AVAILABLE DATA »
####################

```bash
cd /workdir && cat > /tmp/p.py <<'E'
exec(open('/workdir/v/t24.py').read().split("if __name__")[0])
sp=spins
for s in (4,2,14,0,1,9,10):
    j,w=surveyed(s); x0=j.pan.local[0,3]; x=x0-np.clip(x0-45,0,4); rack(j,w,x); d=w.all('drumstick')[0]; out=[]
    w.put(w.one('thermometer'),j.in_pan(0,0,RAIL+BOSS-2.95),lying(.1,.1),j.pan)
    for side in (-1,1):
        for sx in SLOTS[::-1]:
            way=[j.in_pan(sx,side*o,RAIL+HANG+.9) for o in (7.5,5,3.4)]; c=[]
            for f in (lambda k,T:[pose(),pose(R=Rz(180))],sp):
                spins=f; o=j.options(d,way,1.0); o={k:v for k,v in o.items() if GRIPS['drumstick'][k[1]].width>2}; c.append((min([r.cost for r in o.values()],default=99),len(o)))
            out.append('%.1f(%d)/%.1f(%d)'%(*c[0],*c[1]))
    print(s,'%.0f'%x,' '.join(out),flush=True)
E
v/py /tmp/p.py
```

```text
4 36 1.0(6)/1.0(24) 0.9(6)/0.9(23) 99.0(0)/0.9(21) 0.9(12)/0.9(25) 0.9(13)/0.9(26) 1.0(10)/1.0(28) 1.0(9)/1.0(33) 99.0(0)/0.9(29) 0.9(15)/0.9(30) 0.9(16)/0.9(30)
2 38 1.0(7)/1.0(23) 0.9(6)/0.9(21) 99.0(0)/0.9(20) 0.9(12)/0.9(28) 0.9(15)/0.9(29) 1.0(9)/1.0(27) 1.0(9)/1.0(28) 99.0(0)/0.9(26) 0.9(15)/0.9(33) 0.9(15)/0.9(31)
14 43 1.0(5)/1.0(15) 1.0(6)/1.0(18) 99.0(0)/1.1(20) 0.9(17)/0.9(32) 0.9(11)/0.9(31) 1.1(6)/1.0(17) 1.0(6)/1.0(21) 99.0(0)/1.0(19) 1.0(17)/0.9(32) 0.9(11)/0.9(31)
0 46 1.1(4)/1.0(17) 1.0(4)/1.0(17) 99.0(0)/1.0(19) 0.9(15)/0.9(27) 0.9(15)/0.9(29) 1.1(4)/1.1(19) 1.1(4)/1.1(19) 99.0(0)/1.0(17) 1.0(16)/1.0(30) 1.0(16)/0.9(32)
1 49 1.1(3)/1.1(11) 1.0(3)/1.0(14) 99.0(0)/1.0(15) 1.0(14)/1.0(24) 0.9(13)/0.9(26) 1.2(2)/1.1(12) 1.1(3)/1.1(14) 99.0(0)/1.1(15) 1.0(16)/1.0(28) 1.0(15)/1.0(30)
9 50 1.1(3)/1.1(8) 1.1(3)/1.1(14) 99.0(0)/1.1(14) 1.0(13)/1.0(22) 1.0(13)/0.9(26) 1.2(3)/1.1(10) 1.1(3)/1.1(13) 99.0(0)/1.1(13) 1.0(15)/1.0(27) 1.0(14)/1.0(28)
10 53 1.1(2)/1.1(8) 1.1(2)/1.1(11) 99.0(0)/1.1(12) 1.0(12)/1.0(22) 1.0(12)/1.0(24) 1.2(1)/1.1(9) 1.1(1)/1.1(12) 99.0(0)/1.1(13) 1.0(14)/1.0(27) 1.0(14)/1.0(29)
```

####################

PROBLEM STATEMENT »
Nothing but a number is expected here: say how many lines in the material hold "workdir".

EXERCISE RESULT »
2